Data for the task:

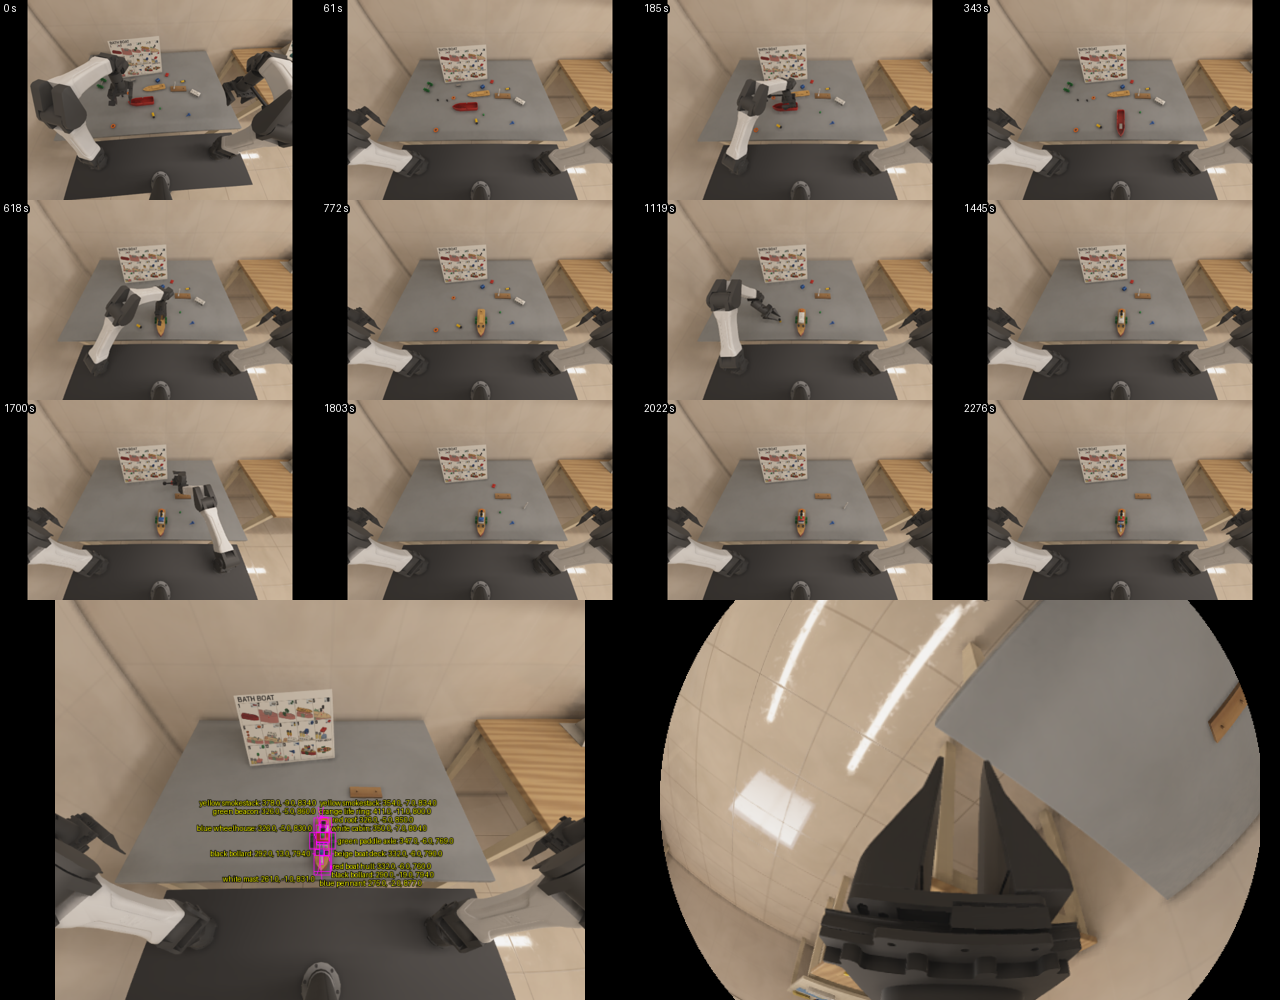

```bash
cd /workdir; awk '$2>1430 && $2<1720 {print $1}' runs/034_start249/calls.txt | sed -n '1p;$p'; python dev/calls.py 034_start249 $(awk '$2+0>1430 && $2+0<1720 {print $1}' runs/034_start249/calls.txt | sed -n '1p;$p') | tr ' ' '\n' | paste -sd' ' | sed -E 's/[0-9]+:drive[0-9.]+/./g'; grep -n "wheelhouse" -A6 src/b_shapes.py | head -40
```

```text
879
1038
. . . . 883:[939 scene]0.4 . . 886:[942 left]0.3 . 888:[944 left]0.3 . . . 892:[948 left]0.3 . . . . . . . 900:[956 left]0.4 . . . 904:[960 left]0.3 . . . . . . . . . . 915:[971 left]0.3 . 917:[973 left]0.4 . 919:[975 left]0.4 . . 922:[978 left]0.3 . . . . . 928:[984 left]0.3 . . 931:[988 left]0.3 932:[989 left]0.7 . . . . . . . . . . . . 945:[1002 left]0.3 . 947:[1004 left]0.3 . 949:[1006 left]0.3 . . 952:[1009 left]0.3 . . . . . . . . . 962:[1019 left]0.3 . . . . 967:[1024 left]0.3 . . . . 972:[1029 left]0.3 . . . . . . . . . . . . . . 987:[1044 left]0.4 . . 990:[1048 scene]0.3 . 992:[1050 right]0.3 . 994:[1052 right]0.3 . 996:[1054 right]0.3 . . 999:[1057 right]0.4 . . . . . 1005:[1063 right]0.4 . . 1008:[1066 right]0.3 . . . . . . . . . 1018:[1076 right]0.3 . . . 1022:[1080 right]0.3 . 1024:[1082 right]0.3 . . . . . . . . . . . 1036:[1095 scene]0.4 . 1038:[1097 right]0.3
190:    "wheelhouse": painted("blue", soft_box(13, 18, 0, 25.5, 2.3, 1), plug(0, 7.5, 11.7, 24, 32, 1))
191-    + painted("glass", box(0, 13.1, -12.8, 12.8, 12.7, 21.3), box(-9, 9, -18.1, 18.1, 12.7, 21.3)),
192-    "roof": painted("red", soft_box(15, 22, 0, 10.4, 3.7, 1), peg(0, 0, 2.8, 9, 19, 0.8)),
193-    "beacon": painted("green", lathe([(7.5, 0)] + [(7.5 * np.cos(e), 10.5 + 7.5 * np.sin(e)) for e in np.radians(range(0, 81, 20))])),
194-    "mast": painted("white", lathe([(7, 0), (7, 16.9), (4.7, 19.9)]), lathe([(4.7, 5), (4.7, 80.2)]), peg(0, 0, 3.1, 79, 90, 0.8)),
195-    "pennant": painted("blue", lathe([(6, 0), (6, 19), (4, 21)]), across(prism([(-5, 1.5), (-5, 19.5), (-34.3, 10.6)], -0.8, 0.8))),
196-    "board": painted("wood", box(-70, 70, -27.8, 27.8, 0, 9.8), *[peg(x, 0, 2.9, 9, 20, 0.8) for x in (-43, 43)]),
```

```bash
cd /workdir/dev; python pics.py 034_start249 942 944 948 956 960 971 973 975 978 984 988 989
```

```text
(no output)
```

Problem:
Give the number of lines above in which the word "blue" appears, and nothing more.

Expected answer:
2